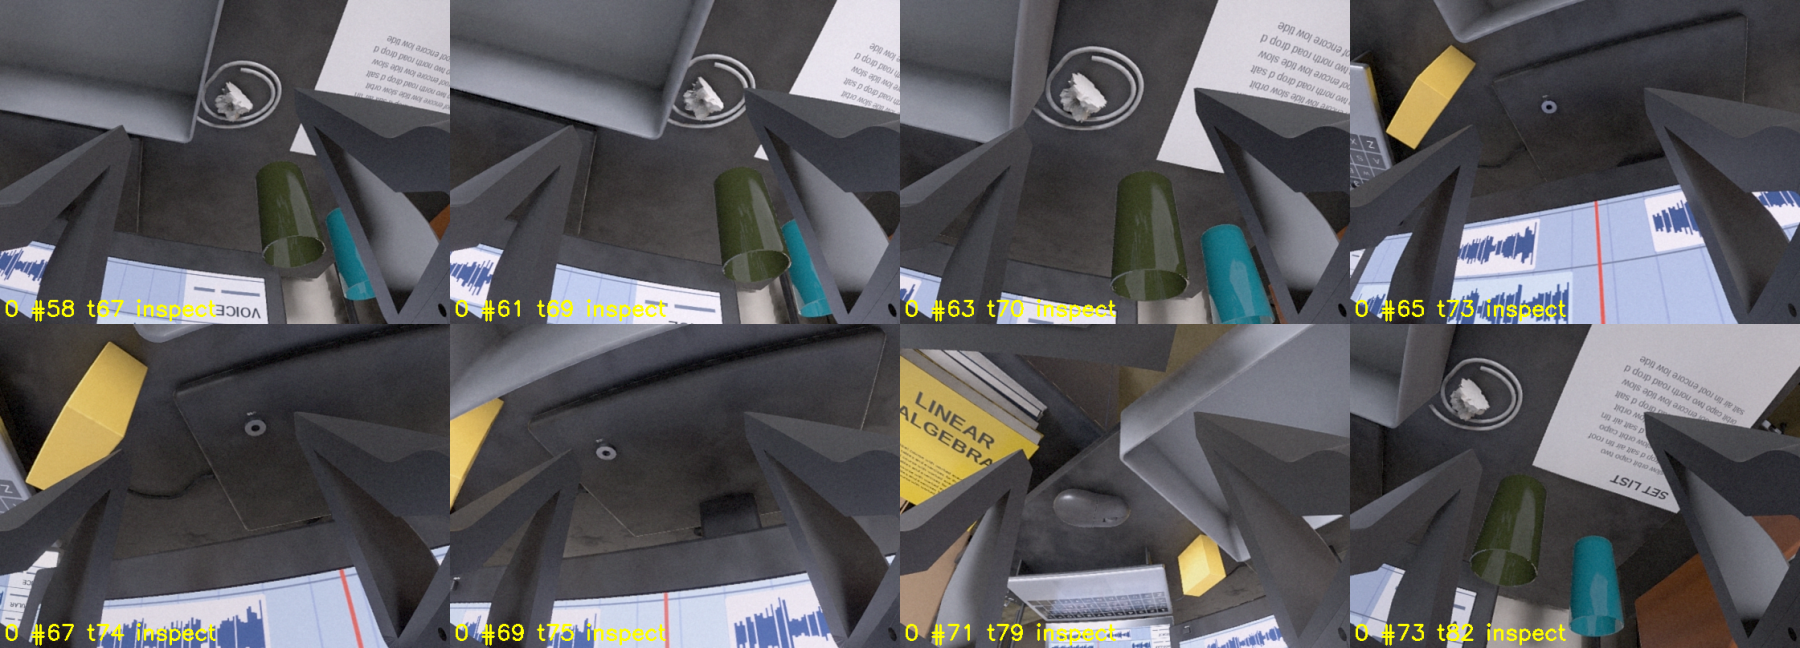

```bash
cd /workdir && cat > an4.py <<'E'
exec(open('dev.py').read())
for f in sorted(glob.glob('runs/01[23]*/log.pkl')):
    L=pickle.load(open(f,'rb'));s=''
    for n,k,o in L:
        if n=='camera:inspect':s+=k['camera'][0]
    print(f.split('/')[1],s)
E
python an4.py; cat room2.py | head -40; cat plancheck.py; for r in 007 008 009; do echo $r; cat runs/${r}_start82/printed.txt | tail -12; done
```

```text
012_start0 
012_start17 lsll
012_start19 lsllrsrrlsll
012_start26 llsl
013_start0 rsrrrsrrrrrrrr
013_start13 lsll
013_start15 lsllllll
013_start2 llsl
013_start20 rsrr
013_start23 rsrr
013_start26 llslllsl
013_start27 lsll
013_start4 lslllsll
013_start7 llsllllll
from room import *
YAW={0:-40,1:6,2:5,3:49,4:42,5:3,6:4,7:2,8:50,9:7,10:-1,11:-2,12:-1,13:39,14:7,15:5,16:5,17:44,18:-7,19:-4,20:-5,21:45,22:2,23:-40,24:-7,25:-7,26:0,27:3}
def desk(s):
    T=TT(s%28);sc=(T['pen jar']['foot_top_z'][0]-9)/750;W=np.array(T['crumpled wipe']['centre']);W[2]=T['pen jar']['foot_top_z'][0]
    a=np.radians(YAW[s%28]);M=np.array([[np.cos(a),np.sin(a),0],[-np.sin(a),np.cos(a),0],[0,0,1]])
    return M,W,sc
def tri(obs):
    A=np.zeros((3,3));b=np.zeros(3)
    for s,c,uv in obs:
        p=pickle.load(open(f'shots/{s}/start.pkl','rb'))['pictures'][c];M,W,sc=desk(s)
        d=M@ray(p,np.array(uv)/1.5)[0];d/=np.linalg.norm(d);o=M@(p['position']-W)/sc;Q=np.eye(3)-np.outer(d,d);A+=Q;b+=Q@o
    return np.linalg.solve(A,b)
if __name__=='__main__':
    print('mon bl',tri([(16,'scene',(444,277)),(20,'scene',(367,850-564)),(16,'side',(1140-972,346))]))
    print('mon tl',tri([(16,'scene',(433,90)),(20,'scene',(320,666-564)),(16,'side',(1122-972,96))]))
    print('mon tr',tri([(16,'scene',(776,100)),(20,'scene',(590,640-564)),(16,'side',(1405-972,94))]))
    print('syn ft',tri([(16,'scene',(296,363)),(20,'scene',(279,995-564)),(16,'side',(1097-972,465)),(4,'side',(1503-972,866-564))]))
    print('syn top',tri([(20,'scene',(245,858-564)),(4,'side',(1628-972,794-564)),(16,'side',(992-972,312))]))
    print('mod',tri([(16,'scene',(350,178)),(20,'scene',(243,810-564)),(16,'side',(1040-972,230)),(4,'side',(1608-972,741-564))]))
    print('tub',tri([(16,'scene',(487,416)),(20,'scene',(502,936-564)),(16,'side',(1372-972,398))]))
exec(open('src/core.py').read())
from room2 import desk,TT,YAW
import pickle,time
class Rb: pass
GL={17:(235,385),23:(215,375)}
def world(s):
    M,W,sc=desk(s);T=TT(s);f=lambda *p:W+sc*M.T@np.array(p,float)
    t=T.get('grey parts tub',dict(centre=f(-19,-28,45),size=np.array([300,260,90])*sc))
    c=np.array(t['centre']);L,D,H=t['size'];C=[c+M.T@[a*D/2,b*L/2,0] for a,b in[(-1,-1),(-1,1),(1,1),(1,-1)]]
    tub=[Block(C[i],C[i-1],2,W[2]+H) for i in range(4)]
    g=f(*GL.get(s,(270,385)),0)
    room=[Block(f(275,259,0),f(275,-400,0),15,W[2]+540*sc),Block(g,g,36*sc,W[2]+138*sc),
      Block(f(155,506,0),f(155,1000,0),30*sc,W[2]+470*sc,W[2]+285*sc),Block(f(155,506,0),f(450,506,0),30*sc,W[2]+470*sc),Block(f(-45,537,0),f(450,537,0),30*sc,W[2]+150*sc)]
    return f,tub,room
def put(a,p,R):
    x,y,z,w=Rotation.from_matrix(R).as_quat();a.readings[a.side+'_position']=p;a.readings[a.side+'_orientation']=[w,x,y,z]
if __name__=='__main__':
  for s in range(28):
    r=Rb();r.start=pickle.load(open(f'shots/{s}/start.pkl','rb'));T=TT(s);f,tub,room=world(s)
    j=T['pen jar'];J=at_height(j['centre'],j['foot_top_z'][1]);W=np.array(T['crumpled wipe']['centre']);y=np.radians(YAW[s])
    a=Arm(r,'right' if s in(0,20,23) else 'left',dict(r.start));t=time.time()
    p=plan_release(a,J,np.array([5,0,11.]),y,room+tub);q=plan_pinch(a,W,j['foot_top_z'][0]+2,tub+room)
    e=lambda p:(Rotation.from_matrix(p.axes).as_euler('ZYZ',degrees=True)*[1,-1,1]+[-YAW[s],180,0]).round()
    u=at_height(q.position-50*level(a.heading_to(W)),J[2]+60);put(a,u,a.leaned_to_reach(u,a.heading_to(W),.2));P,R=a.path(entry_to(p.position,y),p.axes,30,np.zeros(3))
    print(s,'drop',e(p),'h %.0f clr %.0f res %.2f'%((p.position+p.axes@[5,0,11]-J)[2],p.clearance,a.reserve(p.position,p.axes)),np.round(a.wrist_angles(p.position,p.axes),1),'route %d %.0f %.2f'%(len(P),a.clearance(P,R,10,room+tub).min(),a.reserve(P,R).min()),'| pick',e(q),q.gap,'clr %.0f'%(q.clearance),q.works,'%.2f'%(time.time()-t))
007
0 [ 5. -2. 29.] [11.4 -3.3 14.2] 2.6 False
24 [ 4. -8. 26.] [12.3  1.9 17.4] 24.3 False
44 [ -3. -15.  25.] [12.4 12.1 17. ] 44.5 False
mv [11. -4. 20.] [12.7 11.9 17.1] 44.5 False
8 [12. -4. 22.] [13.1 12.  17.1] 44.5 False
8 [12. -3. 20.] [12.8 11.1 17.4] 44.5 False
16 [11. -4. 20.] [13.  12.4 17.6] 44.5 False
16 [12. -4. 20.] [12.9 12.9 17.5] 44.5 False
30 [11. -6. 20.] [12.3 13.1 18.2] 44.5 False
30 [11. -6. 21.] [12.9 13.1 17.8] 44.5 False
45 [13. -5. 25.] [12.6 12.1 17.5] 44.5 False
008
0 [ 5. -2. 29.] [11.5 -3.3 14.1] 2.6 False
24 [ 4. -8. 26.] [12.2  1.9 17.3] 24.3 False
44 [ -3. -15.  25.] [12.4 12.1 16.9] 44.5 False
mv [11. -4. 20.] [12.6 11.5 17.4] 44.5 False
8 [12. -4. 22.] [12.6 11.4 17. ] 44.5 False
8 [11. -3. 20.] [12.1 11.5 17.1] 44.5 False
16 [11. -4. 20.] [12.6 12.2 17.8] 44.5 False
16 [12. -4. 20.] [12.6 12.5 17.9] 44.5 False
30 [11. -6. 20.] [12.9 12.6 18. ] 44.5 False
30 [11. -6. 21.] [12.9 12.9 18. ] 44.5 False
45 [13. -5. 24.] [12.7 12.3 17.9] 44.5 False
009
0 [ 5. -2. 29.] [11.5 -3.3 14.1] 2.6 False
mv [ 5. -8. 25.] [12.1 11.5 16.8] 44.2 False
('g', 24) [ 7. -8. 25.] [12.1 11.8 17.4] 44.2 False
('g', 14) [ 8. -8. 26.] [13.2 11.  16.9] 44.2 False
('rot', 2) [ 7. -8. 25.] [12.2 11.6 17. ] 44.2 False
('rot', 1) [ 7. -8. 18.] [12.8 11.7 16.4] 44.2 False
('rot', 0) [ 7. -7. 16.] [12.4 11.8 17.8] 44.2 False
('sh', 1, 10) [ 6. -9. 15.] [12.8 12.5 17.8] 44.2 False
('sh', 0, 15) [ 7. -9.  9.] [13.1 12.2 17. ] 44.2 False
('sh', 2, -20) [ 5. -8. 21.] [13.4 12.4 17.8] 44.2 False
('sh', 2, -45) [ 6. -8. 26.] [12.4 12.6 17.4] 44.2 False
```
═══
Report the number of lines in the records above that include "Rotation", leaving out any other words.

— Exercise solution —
2